I'm reading Milnor's "characteristic classes" and I want to compute Stiefel-Whitney numbers of $ P^2 \times P^2 $ (product of projective spaces) for one of the problems,

I know how Stiefel-Whitney classes of a product bundle are related to the two previous bundles :

$ w_k(\zeta \times \eta)=\sum_{i+j=k}w_i(\zeta) \times w_j(\eta) $

but I still can't do the computation, can anyone help me with this, thank you.

Here is what I've done:

by kunneth theorem we have: $ H^{*}(P^2 \times P^2 ; Z_2) = Z_2[a,b]/(a^3,b^3) $

now by the above relation for stiefel-whitney classes of product bundle we can write this classes for $P^2 \times P^2$ in terms of $a$ and $b$ :

$w_4 = a^2 b^2 , w_3=a^2b+ab^2, w_2=a^2+ab+b^2, w_1=a+b, w_0=1$

now I should compute operation of fundamental homology class of $P^2 \times P^2$ on each of these elements $w_2^2, w_1^2w_2,w_1w_3, ...$ in $H^4(P^2 \times P^2;Z_2)$ , I've got stuck in this part


Solution 1:

Now that you have all the Stiefel-Whitney classes written down, the hard part is over. To compute Stiefel-Whitney numbers, recall that these are, by definition, obtained in the following way.
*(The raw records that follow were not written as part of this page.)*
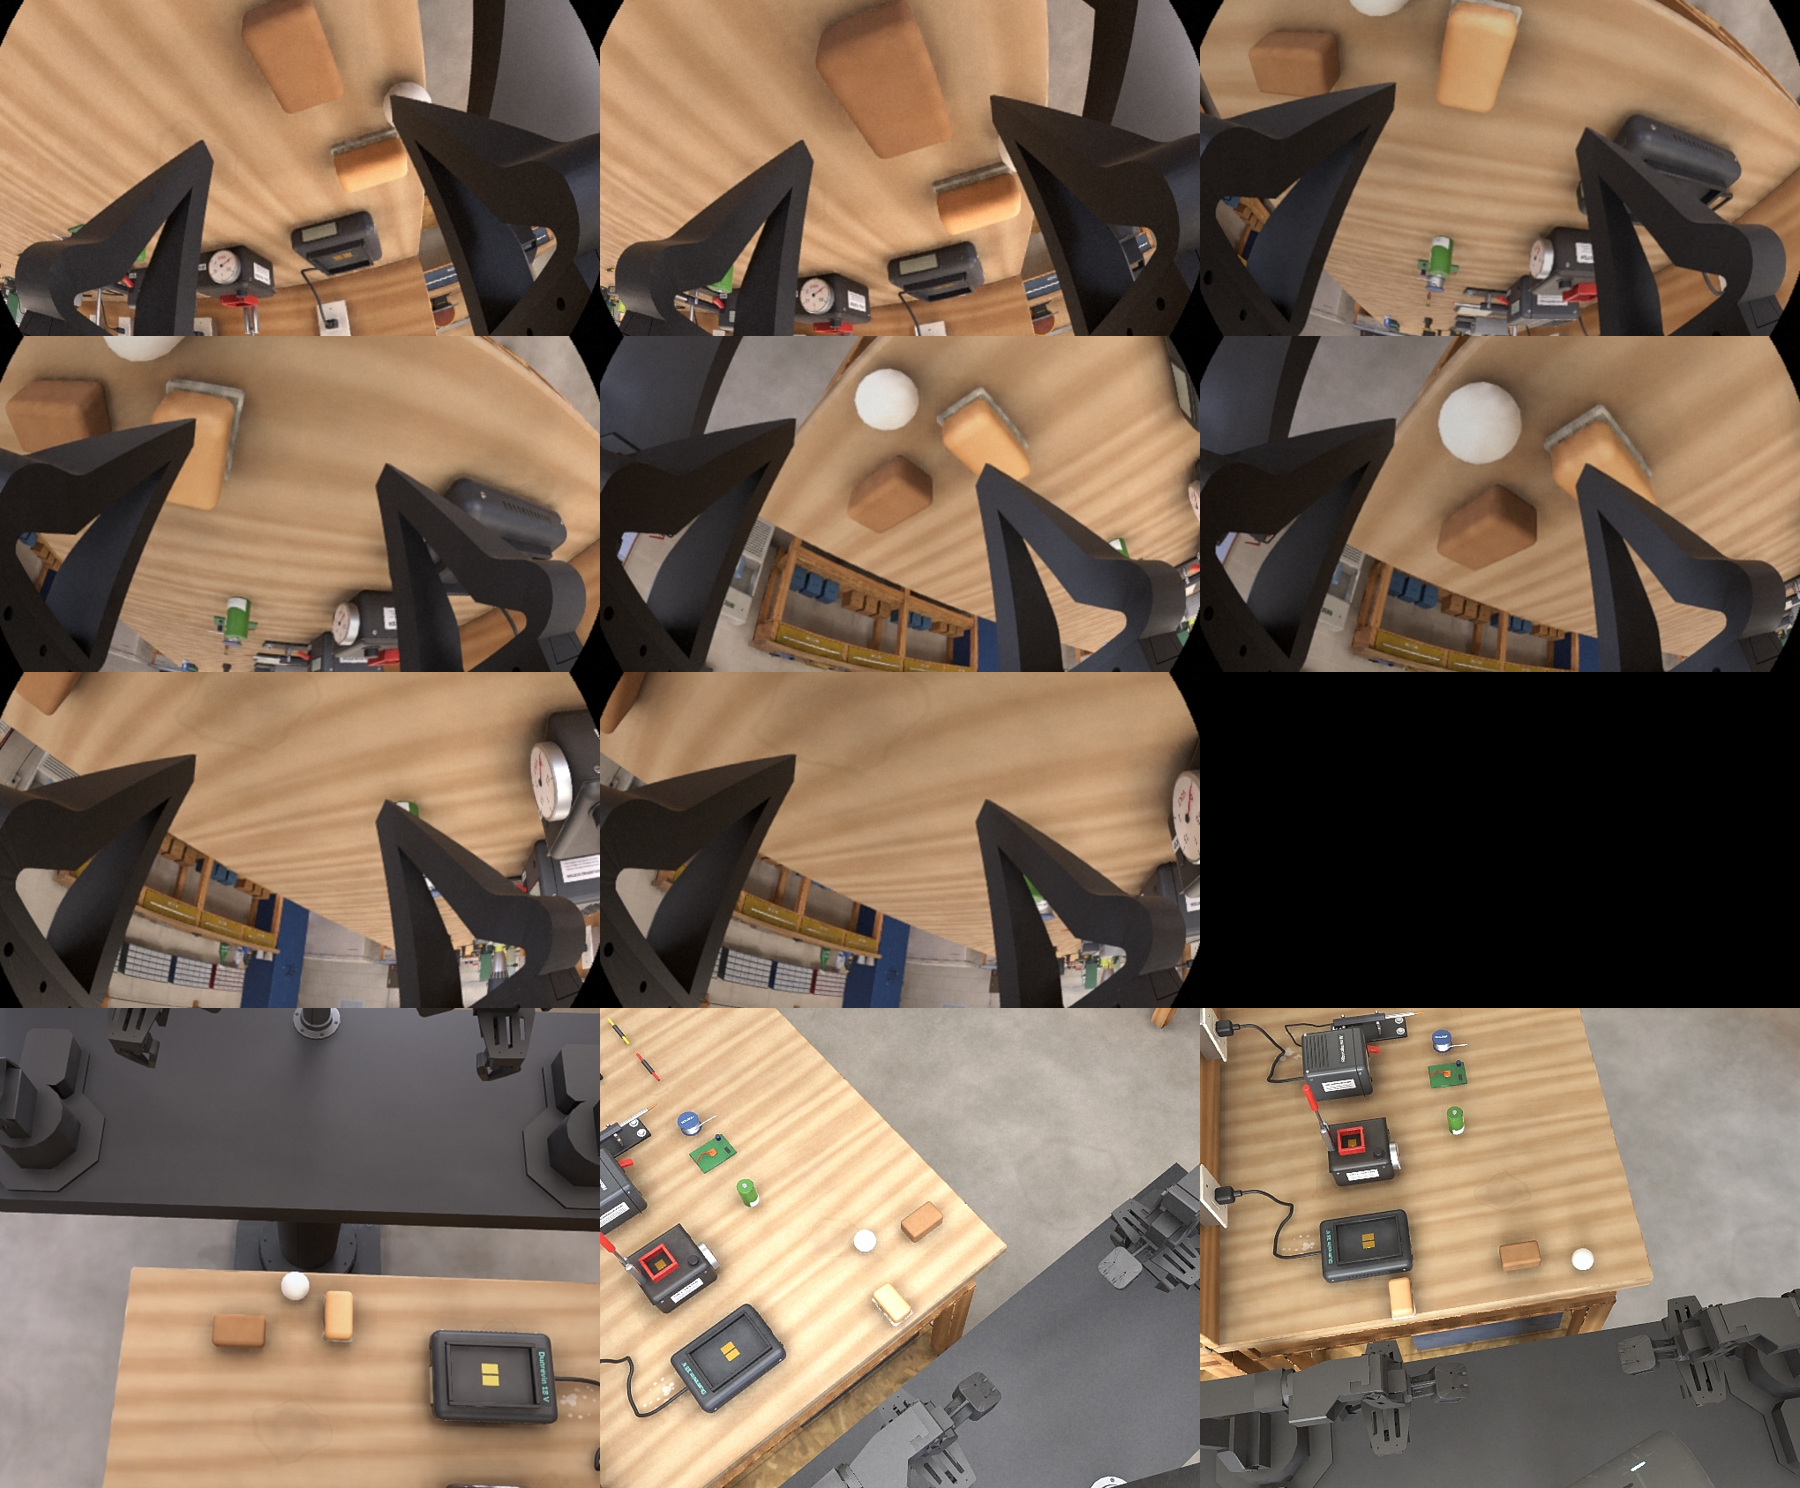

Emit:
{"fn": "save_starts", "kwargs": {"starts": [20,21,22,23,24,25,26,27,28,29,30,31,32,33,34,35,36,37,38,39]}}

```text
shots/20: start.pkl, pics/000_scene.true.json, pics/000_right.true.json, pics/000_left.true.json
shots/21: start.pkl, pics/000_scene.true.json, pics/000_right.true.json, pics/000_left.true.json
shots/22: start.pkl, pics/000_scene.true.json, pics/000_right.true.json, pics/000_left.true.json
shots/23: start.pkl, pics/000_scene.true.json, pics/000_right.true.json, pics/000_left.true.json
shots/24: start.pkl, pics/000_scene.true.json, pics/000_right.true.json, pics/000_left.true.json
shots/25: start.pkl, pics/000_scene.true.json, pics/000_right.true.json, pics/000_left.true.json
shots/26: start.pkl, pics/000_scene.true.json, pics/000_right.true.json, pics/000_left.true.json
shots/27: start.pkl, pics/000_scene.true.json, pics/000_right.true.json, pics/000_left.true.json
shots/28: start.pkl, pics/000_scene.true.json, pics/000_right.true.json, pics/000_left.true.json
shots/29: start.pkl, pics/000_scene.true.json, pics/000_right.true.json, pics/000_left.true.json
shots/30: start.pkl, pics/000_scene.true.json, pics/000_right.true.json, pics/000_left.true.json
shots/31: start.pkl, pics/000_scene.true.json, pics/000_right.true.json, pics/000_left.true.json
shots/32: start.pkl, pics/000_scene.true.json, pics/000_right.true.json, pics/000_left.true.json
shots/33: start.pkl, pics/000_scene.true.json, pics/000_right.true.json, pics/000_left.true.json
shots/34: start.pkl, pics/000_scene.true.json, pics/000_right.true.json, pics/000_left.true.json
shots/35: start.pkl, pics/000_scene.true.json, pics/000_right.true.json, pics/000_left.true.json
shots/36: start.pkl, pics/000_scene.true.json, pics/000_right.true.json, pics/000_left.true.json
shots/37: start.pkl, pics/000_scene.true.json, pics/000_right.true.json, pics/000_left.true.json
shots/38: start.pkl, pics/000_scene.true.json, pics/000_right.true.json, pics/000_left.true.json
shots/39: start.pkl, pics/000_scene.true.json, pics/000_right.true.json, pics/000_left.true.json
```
Start with a partition of $4$, that is, a sum of a bunch of positive numbers which give $4$. Here are all five of the options: $1+1+1+1,\, 1+1+2,\, 1+3,\, 2+2,\,$ and $4$.
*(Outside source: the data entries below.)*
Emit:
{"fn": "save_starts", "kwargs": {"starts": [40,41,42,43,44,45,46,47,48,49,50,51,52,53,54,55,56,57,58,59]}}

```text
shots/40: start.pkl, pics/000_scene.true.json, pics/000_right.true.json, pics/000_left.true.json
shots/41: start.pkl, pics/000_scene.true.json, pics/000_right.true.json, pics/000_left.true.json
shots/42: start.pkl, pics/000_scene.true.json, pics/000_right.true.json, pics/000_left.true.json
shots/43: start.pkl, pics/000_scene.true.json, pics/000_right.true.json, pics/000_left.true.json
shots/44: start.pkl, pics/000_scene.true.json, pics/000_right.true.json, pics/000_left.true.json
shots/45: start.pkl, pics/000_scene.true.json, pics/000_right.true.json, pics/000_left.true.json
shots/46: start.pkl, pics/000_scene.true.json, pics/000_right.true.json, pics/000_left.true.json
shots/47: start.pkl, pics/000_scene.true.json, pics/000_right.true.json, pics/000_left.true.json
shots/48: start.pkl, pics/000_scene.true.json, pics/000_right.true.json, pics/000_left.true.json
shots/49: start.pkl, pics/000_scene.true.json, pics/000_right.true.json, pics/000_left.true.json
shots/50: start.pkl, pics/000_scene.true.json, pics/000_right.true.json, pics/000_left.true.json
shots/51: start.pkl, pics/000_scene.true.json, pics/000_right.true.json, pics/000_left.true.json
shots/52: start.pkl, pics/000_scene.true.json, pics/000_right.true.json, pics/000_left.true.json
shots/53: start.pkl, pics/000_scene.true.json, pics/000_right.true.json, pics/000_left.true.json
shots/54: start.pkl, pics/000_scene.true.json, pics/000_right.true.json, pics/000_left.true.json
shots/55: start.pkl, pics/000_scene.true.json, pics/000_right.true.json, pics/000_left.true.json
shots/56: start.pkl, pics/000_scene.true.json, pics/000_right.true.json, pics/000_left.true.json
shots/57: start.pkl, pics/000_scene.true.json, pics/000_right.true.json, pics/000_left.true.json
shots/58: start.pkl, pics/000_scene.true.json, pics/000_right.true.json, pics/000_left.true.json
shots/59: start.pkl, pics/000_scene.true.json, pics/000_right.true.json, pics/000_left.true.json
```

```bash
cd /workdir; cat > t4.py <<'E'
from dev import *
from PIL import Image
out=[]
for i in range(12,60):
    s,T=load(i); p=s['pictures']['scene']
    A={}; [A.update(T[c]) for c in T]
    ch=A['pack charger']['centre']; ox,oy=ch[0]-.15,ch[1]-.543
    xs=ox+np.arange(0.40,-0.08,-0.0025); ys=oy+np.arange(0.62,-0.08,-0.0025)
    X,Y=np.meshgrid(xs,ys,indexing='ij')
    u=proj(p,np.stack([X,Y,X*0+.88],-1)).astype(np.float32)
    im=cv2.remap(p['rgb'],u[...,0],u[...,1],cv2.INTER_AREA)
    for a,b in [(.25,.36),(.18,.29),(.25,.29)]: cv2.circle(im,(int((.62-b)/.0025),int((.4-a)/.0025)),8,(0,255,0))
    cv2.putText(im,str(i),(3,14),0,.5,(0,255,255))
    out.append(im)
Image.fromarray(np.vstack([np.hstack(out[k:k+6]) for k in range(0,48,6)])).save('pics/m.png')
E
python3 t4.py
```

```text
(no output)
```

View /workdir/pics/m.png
For each choice, form the corresponding product of Stiefel-Whitney class \begin{align*} 1+1+1+1 &\leftrightarrow w_1 \cup w_1 \cup w_1 \cup w_1 \\ 1+1+2 &\leftrightarrow w_1\cup w_1\cup w_2\\ 1+3 &\leftrightarrow w_1\cup w_3\\ 2+2 &\leftrightarrow w_2\cup w_2 \\ 4&\leftrightarrow w_4\end{align*}

The point of a partition is that all the cup products on the right land in $H^4(P^2\times P^2;\mathbb{Z}/2)$. Since every manifold has an orientation class mod $2$, we can pair the element on the right with the orientation class and get a number mod $2$ out. These numbers mod $2$ are the Stiefel-Whitney numbers.

By Poincare duality, the orientation class is the dual of the unique element in $H^4(P^2\times P^2,\mathbb{Z}/2)$, that is, it's the dual of $a^2 b^2$. Hence, computing all the Stiefel-Whitney numbers is the same as computing all the above cup products (using the relations $a^3 = b^3 = 0$), and then counting, mod $2$, the number of occurrences of $a^2 b^2$.
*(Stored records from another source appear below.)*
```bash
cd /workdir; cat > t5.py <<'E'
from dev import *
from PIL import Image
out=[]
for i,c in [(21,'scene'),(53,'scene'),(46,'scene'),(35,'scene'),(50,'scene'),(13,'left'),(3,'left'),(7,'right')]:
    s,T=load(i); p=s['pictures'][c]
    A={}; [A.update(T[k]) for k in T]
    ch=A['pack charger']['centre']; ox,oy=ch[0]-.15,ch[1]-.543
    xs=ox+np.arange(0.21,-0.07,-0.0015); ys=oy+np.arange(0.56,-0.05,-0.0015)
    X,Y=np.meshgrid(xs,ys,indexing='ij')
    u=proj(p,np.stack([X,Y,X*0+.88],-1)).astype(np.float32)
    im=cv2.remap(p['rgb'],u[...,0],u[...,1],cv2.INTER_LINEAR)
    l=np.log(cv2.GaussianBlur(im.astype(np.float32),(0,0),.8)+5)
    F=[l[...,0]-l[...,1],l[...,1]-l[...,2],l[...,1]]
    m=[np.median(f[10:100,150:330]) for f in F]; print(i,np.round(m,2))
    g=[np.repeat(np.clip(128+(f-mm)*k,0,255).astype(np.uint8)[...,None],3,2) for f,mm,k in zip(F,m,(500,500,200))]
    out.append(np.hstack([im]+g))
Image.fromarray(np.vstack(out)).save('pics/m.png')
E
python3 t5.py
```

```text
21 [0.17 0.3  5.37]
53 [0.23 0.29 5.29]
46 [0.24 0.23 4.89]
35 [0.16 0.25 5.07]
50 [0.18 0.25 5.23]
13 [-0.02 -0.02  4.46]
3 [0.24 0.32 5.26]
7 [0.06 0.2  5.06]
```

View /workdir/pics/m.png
Doing this (while supressing the cup product sign) gives \begin{align*} (w_1)^4 &= (a+b)^4 & &= 0\\ (w_1)^2 w_2 &= (a+b)^2(a^2 + b^2 + ab) & &= 0 \\ w_1 w_3 &= (a+b)(ab^2 + a^2 b) & &= 0\\ (w_2)^2 &= (a^2+b^2+ab)^2 & &= a^2 b^2\\ w_4 &= a^2b^2 & &= a^2 b^2.\end{align*}

(Note that the computations are considerable eased by noting we're working mod $2$ so $(a+b)^2 = a^2 + b^2$.)

From this calculation, we see that three of the Stiefel-Whitney numbers are $0$ (mod $2$) while the other two are $1$ (mod $2$).